Turning the corner onto William Street, I saw a crowd of medical workers, standing in front of the hospital among rows of empty gurneys turning brown in the raining dirt. I felt sorry for them, they wanted patients so badly. I was also envious of their surgical masks, as my windpipe was beginning to narrow with the airborne remains of the towers. My throat felt like it was lined with sweaters and shoes.
* * *
It couldn’t have been an accident that I survived, I knew, because I had come so very close. My complimentary ticket to the conference that no one escaped from. Months afterwards, I’d call on a client and hear that he or she had been at that conference. Then I would check the website – Merrill Lynch, Cantor Fitzgerald – and find their names on the list of lost ones. Sometimes I would think I saw my name, and then blink several times until it vanished. Maybe I was dead without knowing it.
God really threw me for a loop by sparing me, and it took several conversations with stumped priests to get a satisfactory answer. Finally I went with the explanation that I was in fact spared for a reason, but that since I’ll live an eternal life, if all goes well, then I have the rest of eternity to figure out what that reason might be. I was relieved; it was like getting a very long extension on a term paper.

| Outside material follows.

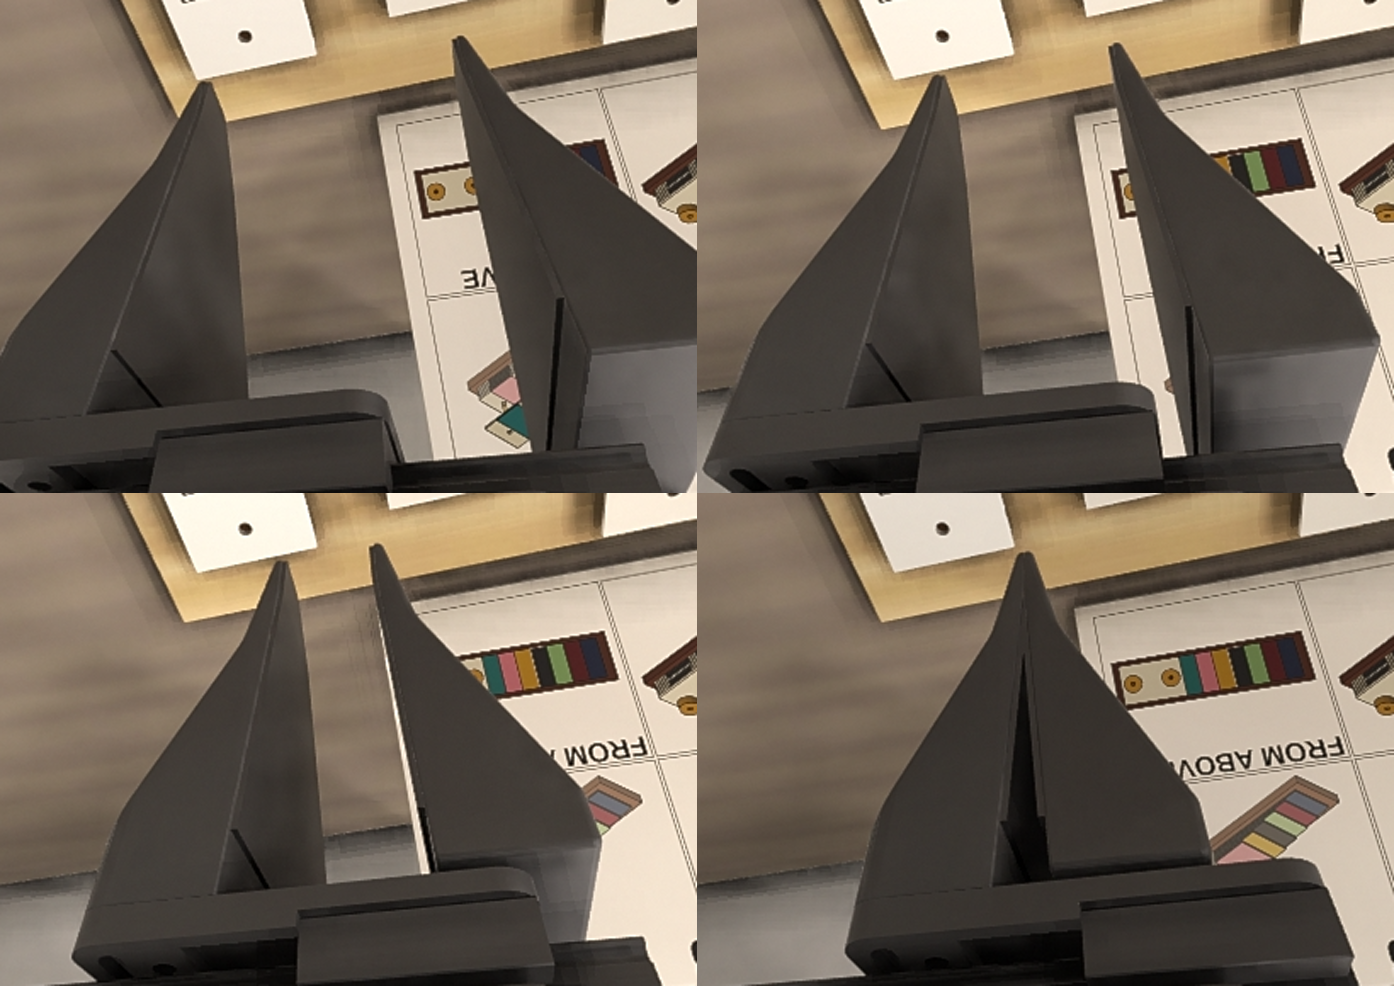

If I’d been at home in Berkeley, or at work in my San Francisco office, then I wouldn’t have had to keep asking why not me? But I was right there, and I shouldn’t be here anymore. As subsequent anniversaries of that Tuesday come and go, I shed decreasing volumes of tears. The first few months, they were unstoppable – to the point where I’d wonder about the capacity of the human tear duct, thinking surely they will run dry soon. They still come, but the haunting question of why not me has turned into the joyful realization I’m still here! Every moment, every memory since that morning has been created with borrowed time.